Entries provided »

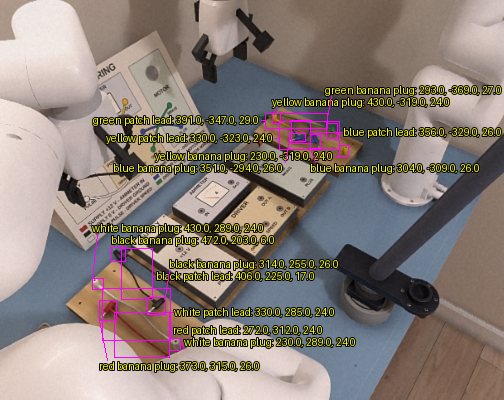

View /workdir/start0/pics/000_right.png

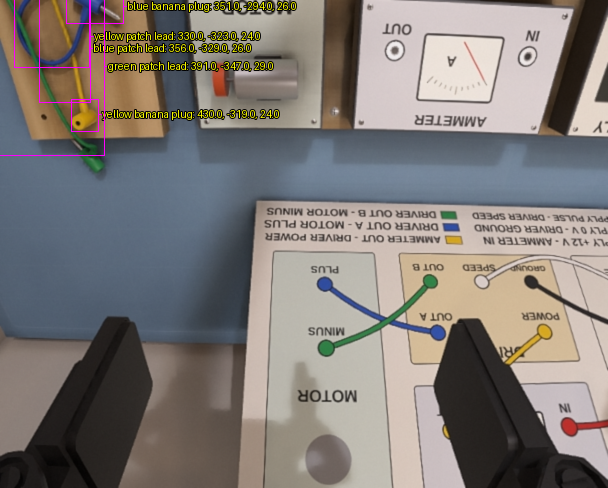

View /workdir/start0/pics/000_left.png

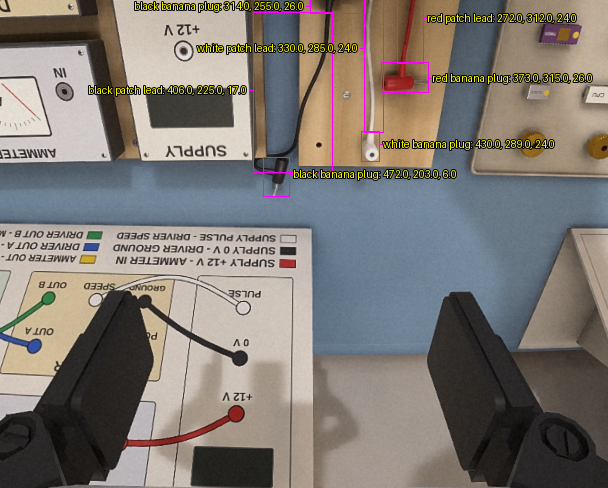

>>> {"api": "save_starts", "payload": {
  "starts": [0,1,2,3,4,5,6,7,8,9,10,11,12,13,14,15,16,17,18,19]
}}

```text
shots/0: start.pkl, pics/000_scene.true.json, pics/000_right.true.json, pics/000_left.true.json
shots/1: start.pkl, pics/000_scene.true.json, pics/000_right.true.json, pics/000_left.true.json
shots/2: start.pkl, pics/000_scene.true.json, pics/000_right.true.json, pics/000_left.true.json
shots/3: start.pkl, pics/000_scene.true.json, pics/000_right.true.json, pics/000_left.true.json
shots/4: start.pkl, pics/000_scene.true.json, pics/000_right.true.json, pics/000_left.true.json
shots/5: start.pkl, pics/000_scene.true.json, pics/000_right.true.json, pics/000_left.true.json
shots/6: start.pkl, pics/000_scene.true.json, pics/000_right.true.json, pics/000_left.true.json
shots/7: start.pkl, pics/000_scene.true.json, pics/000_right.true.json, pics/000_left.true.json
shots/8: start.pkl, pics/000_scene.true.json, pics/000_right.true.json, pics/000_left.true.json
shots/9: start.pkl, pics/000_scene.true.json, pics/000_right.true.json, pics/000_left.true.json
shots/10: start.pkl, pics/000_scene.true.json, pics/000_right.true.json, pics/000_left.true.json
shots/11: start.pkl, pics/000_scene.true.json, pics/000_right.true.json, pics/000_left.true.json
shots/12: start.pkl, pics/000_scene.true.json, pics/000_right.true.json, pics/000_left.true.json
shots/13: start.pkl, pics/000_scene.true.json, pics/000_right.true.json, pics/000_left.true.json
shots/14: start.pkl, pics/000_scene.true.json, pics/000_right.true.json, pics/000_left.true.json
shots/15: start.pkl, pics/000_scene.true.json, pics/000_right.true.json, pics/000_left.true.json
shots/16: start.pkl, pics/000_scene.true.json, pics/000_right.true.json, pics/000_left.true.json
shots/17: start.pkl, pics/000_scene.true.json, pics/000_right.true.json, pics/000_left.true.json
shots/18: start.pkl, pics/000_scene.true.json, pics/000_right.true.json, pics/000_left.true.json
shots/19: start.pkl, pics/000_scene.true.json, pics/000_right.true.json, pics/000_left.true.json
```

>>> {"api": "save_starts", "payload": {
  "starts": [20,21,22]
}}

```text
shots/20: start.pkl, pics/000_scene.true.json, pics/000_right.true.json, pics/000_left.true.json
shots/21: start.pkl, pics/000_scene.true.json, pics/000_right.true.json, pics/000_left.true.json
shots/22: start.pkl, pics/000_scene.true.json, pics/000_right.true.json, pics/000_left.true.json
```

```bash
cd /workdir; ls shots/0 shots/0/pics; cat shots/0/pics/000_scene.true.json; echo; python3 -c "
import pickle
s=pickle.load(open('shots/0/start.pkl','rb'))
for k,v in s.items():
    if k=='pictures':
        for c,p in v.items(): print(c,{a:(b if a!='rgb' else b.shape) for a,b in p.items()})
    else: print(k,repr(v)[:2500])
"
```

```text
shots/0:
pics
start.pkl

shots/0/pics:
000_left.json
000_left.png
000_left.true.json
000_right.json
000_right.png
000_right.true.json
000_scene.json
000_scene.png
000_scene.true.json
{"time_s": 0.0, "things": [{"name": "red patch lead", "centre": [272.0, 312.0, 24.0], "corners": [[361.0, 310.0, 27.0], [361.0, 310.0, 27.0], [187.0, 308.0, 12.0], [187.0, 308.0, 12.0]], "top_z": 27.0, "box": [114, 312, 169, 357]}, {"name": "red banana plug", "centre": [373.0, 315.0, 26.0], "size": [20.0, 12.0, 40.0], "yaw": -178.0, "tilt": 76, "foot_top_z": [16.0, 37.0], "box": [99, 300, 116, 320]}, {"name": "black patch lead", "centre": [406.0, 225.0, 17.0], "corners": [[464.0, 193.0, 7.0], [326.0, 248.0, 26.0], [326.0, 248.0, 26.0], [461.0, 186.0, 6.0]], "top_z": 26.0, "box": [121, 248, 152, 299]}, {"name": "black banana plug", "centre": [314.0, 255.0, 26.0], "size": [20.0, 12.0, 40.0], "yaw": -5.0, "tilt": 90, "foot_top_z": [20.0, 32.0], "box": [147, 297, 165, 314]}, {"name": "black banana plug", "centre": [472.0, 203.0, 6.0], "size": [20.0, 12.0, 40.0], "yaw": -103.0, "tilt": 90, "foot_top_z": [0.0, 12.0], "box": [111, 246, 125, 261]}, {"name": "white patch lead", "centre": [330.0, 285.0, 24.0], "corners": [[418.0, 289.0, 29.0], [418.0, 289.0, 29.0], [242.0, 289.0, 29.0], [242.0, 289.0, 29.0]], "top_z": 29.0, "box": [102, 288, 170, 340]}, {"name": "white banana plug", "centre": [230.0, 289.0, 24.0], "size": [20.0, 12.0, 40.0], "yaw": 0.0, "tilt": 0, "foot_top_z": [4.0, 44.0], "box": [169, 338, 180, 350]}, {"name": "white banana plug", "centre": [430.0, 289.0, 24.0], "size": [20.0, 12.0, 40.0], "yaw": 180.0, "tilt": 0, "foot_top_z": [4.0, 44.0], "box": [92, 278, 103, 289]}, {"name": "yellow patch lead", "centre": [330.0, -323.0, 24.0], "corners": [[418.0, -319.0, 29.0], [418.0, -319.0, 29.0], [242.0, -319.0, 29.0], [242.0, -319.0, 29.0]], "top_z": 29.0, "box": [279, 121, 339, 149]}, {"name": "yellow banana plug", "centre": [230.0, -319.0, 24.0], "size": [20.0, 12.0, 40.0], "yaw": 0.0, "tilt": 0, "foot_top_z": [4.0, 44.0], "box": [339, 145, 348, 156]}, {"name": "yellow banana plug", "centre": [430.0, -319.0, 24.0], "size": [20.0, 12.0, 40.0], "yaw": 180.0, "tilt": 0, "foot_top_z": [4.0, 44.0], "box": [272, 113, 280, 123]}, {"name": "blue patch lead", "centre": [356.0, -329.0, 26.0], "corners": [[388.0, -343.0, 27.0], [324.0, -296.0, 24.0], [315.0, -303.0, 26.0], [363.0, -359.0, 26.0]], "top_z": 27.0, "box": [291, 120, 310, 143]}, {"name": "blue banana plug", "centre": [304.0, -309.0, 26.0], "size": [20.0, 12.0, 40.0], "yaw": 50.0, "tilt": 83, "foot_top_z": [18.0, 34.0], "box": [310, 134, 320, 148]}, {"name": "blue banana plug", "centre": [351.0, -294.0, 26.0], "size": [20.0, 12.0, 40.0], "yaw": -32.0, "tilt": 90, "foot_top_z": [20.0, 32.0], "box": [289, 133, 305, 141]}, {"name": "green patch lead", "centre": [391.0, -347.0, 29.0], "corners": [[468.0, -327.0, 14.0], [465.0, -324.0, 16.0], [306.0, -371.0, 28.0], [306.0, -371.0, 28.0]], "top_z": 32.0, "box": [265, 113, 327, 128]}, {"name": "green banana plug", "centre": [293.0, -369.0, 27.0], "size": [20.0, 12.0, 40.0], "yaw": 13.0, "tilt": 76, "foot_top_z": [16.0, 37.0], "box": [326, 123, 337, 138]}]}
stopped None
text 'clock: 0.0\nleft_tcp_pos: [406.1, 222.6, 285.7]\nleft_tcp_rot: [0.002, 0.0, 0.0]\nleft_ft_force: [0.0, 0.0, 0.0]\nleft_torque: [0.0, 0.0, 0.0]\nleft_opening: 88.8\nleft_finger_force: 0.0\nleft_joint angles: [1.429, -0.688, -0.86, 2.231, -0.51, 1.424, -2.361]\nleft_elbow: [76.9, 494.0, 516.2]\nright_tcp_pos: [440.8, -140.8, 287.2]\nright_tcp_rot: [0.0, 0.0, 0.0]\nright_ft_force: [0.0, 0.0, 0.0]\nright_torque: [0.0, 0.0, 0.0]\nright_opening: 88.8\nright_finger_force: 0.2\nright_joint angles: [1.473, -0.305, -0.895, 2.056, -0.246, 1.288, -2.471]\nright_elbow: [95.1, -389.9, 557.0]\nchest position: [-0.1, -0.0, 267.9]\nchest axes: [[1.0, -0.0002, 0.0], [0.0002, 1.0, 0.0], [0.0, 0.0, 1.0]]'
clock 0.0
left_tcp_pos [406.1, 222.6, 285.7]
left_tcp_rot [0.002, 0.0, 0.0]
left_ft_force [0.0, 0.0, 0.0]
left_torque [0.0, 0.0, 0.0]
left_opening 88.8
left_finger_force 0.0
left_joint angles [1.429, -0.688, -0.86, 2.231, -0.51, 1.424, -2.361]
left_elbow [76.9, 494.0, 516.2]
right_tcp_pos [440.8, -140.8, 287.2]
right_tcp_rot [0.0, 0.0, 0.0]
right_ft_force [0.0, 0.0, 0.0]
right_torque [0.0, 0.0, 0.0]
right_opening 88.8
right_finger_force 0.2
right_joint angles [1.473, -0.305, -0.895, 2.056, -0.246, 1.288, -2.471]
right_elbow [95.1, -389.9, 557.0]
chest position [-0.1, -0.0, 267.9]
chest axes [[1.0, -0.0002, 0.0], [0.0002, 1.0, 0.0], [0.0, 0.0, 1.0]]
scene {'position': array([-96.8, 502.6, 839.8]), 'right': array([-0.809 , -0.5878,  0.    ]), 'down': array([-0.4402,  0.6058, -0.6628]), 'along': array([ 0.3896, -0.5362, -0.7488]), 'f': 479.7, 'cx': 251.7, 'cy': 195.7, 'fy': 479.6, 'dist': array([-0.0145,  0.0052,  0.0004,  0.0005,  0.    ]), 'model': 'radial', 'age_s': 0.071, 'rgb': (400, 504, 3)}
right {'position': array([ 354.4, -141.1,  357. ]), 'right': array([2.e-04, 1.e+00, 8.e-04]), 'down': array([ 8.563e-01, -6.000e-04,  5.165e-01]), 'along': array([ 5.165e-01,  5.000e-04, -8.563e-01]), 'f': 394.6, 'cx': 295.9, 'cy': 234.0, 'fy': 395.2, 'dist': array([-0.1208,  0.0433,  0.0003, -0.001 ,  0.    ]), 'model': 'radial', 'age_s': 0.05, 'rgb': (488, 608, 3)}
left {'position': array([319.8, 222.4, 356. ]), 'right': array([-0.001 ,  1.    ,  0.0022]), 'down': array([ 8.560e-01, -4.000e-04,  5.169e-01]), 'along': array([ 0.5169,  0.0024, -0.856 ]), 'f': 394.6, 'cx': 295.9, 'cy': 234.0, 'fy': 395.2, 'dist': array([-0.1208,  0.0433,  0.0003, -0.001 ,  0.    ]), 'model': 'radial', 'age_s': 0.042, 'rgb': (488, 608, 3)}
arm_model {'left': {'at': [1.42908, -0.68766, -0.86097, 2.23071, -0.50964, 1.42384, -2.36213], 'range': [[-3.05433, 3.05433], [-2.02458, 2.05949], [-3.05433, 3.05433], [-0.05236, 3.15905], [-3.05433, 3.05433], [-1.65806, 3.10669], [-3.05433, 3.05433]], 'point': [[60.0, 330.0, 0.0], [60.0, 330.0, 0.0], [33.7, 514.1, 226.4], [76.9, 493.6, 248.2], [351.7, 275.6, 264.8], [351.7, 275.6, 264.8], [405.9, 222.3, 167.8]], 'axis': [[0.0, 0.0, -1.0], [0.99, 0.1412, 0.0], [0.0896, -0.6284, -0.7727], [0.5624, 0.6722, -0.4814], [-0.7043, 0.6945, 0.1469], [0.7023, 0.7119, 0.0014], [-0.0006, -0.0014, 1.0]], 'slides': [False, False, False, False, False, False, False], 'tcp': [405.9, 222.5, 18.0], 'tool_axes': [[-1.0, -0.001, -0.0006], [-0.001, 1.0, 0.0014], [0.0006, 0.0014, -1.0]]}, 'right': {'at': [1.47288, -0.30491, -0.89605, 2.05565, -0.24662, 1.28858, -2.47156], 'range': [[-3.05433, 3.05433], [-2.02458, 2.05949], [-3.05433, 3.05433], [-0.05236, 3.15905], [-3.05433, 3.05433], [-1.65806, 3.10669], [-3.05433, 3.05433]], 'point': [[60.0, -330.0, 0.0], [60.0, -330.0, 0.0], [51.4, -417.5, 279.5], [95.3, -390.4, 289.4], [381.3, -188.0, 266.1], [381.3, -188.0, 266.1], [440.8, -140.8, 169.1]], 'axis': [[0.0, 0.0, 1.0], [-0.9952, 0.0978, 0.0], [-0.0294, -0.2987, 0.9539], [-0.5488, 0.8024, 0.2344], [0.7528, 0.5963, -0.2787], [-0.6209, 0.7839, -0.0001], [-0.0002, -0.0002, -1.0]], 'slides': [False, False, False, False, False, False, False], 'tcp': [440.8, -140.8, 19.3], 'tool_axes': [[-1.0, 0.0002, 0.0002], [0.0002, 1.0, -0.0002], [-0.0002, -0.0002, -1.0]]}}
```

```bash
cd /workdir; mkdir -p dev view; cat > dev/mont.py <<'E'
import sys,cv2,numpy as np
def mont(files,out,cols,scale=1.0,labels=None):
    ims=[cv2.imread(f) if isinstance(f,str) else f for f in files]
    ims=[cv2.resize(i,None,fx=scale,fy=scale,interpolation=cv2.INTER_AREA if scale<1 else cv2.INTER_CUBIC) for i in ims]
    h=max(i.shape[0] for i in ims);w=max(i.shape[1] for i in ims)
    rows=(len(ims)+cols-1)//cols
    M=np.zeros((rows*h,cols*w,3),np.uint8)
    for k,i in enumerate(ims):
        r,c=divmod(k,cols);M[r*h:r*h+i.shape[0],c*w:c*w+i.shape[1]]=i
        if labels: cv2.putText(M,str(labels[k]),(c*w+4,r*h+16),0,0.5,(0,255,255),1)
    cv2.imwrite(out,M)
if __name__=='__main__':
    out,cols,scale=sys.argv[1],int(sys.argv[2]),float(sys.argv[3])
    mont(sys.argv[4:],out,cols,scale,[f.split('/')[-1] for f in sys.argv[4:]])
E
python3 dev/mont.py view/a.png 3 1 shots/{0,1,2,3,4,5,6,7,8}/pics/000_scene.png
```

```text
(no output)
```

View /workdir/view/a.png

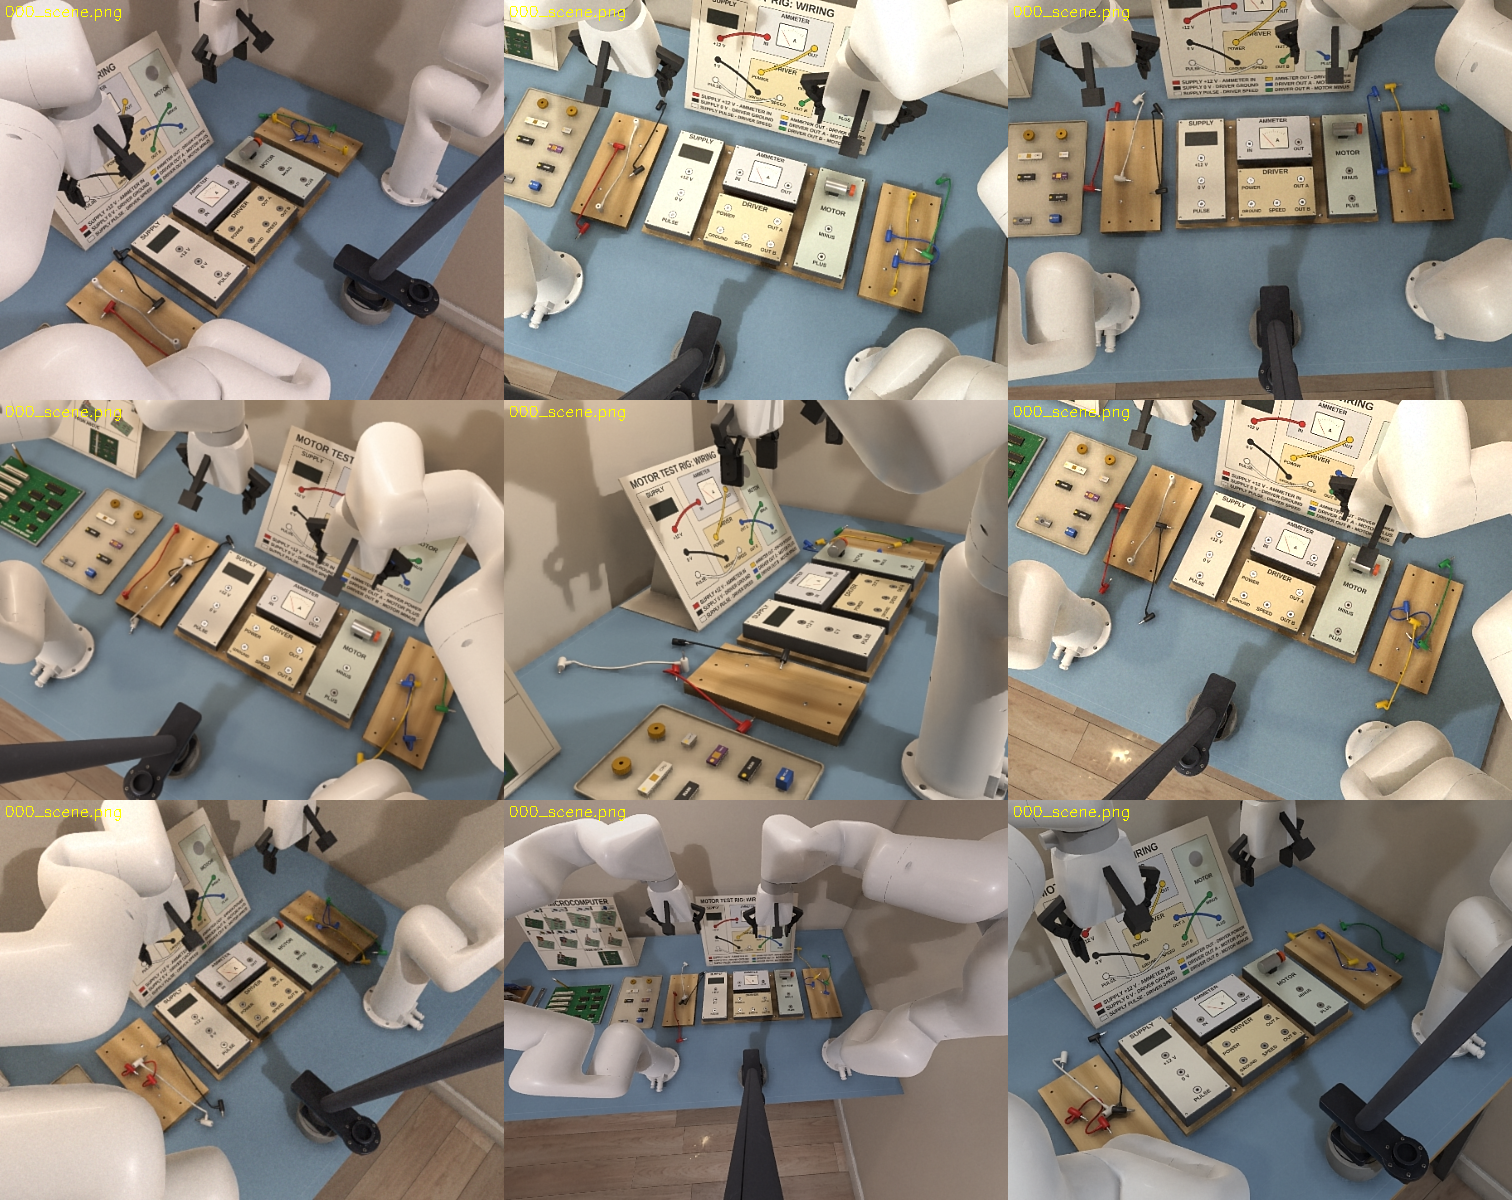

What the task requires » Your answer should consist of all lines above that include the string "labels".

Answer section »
def mont(files,out,cols,scale=1.0,labels=None):
        if labels: cv2.putText(M,str(labels[k]),(c*w+4,r*h+16),0,0.5,(0,255,255),1)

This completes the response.